Text Mining and Sentiment Analysis in R
An introduction to text analysis for effective, data-driven storytelling
This course will allow participants to develop fluency in the techniques and applications of textual analysis by training them in easy-to-use open-source tools and scalable, replicable methodologies that will make them stronger data scientists and more thoughtful communicators.
Using RStudio and several engaging and topical datasets sourced from politics, social science, and social media, this course will introduce techniques for collecting, wrangling, mining and analyzing text data. The course will also have participants derive and communicate insights based on their textual analysis using a set of data visualization methods. The techniques that will be used include n-gram analysis, sentiment analysis, and part-of-speech analysis.
What you'll learn-and how you can apply it
By the end of this live, hands-on, online course, you’ll understand:
- The techniques and applications of textual analysis
- How to convert unstructured text from political science, data journalism, social science, and social media into data
- Techniques like n-gram analysis, sentiment analysis and parts-of-speech analysis
And you’ll be able to:
- Ingest various text formats into RStudio
- Wrangle and analyze that text
- Visualize and communicate insights about those textual data
This training course is for you because...

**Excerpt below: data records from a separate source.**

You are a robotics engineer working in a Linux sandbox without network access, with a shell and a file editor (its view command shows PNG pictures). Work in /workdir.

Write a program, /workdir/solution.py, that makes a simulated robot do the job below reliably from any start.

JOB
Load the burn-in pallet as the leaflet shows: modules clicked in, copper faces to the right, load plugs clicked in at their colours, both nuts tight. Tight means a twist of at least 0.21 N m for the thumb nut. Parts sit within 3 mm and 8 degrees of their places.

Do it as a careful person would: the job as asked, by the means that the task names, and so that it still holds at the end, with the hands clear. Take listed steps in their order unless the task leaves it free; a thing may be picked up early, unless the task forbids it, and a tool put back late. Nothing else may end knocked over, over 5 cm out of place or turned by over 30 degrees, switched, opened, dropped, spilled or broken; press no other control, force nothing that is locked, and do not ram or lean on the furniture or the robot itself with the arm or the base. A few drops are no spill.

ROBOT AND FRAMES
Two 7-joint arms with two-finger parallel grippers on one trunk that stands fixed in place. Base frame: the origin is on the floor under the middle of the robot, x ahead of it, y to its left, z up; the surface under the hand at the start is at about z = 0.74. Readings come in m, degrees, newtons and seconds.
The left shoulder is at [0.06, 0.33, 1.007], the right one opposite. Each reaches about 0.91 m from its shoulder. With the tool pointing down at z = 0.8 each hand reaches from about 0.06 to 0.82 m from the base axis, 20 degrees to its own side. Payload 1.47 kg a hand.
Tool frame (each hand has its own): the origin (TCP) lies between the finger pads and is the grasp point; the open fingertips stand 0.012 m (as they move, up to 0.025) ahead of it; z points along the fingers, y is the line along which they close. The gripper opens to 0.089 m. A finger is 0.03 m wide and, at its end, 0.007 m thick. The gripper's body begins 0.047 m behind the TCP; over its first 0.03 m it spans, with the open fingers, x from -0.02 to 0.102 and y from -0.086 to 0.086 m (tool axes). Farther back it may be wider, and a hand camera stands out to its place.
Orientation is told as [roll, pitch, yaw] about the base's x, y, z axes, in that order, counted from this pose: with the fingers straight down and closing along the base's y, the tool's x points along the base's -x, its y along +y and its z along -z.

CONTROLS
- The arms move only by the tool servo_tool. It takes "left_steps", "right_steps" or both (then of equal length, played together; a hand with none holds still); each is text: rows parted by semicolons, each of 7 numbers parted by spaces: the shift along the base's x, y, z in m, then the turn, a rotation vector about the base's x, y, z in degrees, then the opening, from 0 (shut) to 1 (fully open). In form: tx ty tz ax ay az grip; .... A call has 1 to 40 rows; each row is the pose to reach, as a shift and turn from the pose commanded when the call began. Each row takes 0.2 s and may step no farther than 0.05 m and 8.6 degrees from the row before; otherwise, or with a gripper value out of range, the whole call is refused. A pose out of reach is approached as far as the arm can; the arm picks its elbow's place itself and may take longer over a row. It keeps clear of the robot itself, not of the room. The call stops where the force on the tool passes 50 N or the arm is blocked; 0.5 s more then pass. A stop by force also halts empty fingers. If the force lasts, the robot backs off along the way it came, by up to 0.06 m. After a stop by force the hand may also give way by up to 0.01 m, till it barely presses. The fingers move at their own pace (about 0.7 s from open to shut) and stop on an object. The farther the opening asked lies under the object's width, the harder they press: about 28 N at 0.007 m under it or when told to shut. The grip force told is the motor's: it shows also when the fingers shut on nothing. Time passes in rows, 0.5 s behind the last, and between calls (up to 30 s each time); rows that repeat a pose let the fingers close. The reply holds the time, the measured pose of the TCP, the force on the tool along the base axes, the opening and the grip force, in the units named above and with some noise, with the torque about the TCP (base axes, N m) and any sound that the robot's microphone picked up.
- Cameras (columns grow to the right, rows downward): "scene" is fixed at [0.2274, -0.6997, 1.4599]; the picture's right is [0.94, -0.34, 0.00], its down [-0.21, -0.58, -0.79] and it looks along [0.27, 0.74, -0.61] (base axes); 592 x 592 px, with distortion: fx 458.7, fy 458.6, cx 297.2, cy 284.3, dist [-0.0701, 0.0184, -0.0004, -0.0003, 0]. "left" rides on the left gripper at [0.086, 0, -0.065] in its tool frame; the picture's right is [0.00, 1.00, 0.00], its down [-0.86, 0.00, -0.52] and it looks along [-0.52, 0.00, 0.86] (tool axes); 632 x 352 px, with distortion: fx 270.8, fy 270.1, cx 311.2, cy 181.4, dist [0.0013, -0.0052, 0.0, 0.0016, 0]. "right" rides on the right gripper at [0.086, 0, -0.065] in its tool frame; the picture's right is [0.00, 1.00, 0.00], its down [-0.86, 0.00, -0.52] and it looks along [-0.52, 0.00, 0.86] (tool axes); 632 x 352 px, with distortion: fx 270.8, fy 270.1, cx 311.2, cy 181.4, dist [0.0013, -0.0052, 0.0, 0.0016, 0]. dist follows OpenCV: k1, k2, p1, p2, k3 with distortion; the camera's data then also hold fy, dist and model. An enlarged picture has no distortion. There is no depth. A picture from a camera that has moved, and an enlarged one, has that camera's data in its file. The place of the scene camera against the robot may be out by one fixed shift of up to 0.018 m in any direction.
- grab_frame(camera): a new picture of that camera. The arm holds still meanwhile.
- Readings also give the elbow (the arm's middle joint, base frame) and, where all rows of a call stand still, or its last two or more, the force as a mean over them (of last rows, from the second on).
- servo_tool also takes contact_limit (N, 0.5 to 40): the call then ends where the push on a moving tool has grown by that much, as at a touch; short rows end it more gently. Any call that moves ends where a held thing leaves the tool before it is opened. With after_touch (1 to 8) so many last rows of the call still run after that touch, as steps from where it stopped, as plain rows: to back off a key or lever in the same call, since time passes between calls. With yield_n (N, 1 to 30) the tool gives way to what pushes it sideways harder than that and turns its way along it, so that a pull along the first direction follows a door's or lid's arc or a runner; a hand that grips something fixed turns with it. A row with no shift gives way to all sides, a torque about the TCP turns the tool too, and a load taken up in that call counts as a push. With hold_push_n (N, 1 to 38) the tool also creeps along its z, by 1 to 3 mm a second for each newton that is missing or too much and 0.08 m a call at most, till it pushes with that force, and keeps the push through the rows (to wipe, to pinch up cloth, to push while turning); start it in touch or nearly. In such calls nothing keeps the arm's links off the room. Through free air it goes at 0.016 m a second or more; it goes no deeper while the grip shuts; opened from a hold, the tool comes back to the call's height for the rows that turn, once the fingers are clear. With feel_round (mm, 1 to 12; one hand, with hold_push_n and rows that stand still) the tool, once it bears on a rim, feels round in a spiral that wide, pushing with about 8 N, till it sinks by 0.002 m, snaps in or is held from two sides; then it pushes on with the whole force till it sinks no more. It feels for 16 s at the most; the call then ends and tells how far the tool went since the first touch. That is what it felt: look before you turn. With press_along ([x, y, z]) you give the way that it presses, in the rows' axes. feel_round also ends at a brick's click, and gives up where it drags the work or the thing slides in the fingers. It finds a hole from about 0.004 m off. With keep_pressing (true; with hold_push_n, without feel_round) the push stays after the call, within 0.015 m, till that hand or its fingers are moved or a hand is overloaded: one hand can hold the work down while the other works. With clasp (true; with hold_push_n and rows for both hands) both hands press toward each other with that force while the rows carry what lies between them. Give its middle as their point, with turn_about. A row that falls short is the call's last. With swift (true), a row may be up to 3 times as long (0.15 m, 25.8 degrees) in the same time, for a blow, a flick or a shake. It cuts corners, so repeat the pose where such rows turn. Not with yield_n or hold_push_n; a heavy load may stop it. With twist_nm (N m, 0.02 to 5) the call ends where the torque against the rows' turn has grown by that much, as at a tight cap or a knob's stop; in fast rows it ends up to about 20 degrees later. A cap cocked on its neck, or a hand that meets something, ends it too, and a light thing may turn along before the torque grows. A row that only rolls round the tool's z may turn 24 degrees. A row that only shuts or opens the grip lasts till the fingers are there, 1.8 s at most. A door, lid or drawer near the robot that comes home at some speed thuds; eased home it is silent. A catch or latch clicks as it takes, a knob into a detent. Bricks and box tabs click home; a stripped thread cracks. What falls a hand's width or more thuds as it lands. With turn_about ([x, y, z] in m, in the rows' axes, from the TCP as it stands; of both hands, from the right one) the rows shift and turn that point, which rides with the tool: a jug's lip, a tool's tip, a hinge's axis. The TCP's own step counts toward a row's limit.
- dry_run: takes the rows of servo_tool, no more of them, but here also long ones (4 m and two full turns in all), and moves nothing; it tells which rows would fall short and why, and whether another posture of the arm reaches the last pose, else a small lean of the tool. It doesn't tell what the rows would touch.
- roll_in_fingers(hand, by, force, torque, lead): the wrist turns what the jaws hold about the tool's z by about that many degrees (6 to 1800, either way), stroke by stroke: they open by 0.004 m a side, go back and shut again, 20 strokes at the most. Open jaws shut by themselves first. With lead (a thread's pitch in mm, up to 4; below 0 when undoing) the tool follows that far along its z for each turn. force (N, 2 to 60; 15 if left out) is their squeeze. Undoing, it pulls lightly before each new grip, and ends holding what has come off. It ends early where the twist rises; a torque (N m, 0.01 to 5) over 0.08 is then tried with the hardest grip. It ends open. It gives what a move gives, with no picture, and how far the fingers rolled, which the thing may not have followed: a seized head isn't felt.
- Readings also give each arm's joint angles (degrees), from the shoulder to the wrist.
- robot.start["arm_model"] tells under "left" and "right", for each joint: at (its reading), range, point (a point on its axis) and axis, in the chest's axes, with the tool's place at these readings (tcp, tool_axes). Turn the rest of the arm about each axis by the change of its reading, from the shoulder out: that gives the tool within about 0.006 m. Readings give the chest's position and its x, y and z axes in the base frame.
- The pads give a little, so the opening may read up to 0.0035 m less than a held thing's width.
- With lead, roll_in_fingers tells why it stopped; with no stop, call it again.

- You’re a data scientist or analyst looking to explore more text data
- You work with social media and other qualitative, text-based data
- You want to become an expert in textual analysis techniques like n-gram and sentiment analysis
- Basic knowledge of R and RStudio
- Familiarity with standard R tidy methods (such as tidytext and dplyr)
- Download and install R, RStudio Desktop and the Github repo contents locally, if possible.
- As an alternative, code examples and exercises will be provided through RStudio Cloud. If possible, sign up for a free account with RStudio Cloud. This is optional, but recommended for the best experience.
- Read Text Mining with R (book)
About your instructor
Aleszu Bajak is a lecturer and graduate programs manager at Northeastern University’s School of Journalism, where he teaches courses in science and data journalism. He’s the founding editor of Storybench.org, an under-the-hood guide to the future of digital storytelling; a faculty affiliate with Northeastern's Global Resilience Institute and the NU Lab for Texts, Maps, and Networks; and innovation lead for Northeastern’s Co-Laboratory for Data Impact. He’s taught courses and led workshops on data storytelling at the Nieman Foundation for Journalism at Harvard University, Brandeis University, and Boston University's Storytelling with Data Bootcamp and has been invited to speak about digital journalism at the World Conference of Science Journalists in Seoul, South Korea; the European Science Journalists Conference in Toulouse, France; the National Association of Science Writers conference in San Antonio, Texas; the Power of Narrative Conference in Boston, Massachusetts; and the Iberoamerican Seminar of Science, Technology, and Innovation Journalism in Querétaro, Mexico. Previously, Aleszu was a Knight Science Journalism Fellow at MIT, a senior writer at Undark magazine, a radio producer for Science Friday, and freelance reporter in Latin America. His writing has appeared in the Washington Post, Nature, Science, and MIT Technology Review.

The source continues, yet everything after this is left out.